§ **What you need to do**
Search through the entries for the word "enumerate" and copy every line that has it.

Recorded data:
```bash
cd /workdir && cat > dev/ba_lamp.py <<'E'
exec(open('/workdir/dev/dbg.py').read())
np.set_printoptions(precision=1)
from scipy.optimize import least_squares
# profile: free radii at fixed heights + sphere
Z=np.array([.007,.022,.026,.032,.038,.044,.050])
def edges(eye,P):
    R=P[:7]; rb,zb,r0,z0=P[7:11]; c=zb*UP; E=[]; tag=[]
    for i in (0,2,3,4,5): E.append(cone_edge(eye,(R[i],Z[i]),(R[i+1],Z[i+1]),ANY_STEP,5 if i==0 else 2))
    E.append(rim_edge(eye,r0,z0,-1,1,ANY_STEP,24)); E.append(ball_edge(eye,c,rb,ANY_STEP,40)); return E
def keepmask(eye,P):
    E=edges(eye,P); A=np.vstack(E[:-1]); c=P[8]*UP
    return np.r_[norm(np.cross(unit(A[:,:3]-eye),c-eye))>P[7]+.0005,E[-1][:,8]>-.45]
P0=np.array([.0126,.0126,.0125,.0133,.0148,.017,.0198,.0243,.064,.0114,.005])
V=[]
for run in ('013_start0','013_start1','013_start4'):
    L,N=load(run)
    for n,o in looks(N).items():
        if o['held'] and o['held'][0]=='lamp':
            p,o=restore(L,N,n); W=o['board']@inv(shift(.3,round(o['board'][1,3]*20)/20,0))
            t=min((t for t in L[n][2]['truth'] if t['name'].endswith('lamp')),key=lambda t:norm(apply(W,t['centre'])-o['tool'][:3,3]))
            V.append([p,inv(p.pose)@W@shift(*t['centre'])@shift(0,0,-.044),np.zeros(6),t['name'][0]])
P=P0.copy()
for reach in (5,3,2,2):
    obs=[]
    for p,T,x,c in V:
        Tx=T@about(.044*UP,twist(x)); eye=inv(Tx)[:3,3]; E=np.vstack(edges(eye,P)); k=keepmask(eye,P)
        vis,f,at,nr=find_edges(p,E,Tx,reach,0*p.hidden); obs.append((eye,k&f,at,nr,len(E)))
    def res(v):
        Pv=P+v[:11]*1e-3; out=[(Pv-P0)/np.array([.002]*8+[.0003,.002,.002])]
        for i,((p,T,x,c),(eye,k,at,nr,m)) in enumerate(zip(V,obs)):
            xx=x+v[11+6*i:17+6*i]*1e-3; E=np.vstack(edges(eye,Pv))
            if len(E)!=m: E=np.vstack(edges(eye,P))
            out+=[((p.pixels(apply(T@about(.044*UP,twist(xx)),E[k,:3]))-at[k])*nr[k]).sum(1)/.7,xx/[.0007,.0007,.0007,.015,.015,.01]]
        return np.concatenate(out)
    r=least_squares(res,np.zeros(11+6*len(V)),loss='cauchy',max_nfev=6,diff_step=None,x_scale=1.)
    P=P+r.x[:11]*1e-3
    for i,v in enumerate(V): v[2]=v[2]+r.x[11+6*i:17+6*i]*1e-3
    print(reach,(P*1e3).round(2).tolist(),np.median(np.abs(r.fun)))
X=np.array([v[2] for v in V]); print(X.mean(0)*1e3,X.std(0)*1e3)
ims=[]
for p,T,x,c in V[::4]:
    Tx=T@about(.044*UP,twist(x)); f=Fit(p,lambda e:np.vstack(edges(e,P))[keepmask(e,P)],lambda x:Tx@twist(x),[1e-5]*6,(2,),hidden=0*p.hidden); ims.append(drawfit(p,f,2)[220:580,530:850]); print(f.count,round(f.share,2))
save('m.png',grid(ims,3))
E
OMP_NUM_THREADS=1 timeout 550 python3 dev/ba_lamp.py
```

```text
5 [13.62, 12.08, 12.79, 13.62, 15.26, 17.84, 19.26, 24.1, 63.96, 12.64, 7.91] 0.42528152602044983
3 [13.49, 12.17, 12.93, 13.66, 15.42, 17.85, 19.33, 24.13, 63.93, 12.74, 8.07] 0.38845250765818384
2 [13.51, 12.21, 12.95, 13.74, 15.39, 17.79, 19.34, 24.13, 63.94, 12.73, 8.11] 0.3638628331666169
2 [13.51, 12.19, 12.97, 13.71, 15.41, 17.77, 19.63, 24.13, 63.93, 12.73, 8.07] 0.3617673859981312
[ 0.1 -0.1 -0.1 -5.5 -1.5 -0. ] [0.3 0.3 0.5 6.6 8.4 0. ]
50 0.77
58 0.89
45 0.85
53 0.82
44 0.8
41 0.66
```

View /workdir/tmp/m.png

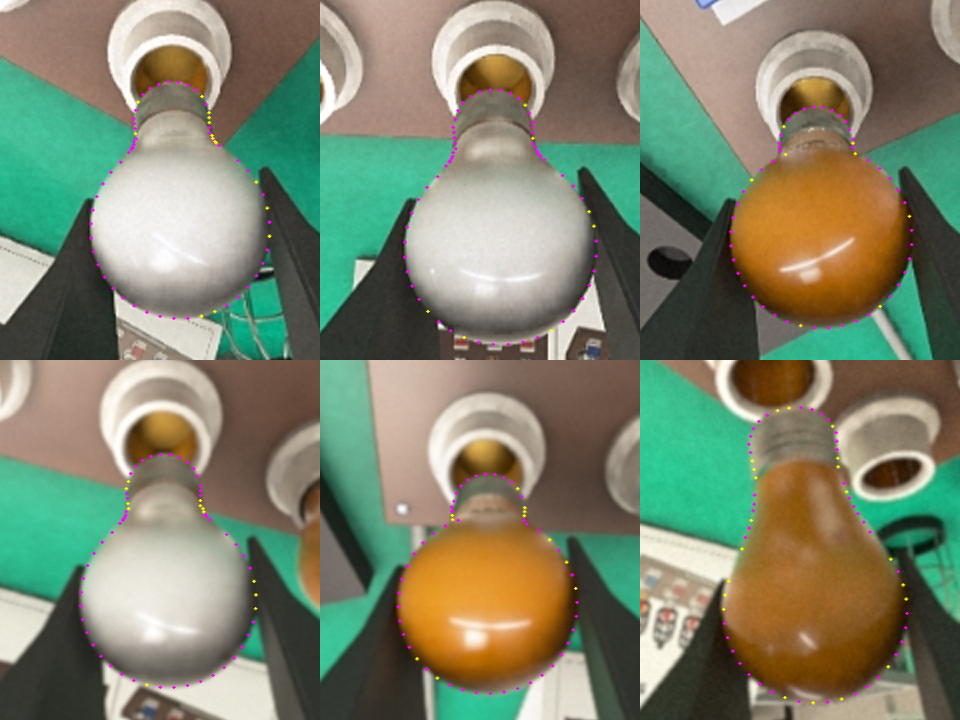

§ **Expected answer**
        for i,((p,T,x,c),(eye,k,at,nr,m)) in enumerate(zip(V,obs)):
    for i,v in enumerate(V): v[2]=v[2]+r.x[11+6*i:17+6*i]*1e-3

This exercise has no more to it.